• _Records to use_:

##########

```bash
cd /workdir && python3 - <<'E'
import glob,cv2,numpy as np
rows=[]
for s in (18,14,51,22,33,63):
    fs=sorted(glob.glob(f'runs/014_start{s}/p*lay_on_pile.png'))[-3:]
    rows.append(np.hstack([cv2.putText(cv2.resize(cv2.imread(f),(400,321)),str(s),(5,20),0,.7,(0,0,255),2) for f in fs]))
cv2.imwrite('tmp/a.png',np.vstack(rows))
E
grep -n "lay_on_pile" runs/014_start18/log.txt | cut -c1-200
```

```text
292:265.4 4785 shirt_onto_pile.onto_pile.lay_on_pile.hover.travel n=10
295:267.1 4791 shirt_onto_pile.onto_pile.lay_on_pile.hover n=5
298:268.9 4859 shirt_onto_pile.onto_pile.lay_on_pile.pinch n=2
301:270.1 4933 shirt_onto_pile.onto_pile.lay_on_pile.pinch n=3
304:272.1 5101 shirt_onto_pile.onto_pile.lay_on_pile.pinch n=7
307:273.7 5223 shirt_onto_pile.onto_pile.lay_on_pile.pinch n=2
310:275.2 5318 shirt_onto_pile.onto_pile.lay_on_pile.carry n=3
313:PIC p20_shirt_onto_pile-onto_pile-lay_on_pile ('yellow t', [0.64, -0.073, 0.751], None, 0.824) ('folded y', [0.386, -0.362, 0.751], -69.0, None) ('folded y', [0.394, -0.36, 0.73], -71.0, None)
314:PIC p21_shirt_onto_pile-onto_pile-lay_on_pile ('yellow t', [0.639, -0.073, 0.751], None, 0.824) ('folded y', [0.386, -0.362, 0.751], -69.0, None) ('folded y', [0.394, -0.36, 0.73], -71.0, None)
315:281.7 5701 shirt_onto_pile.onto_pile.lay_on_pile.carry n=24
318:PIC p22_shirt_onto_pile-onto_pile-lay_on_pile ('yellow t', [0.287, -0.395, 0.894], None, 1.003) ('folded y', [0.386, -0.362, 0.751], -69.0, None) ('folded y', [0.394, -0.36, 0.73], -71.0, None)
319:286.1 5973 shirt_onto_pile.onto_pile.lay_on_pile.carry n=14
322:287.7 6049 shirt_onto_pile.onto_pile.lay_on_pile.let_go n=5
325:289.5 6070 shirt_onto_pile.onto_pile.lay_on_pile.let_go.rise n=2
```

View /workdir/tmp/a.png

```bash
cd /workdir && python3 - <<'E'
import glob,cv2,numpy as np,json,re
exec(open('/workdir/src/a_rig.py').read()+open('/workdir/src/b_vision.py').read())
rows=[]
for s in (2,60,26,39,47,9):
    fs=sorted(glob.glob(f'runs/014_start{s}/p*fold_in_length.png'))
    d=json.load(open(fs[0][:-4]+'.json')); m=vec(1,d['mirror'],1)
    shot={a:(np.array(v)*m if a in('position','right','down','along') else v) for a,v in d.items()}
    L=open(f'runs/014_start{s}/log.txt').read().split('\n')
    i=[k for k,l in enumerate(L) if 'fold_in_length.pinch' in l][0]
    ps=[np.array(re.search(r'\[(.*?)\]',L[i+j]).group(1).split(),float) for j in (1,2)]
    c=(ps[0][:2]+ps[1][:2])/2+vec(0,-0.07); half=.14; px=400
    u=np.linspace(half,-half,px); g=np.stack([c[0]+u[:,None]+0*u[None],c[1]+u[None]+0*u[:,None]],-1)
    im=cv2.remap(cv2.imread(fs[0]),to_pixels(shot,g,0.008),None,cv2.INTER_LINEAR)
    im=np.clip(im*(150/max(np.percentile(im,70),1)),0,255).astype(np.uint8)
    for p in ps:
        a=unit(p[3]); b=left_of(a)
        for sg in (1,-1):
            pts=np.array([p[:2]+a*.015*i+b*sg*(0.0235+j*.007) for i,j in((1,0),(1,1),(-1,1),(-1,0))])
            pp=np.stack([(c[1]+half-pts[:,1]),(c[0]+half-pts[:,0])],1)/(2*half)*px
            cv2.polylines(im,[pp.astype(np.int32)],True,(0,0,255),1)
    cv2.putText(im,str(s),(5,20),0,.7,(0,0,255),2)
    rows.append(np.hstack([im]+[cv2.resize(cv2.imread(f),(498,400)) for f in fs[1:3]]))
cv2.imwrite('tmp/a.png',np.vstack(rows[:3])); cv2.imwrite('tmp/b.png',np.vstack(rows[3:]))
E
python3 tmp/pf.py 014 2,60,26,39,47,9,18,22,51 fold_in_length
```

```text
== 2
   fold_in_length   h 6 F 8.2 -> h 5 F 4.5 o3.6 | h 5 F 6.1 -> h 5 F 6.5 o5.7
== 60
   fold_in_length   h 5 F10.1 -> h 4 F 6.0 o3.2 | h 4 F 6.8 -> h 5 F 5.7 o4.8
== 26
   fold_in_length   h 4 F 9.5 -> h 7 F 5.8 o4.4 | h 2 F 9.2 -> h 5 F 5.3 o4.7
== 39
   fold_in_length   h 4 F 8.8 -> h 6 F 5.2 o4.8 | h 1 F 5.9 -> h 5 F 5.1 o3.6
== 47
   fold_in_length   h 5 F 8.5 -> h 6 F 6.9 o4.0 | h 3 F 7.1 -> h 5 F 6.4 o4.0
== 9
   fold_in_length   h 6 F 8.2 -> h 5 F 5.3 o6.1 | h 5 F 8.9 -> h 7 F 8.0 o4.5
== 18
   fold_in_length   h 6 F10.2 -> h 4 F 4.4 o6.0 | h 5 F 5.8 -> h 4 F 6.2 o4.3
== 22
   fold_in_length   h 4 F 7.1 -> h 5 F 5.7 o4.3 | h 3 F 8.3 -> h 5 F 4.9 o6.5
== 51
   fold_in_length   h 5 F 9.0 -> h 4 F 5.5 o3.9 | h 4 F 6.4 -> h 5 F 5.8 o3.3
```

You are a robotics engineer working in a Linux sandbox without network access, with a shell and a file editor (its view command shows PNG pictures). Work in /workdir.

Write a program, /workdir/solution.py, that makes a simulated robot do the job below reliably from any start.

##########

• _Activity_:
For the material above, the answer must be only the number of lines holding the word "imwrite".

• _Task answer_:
2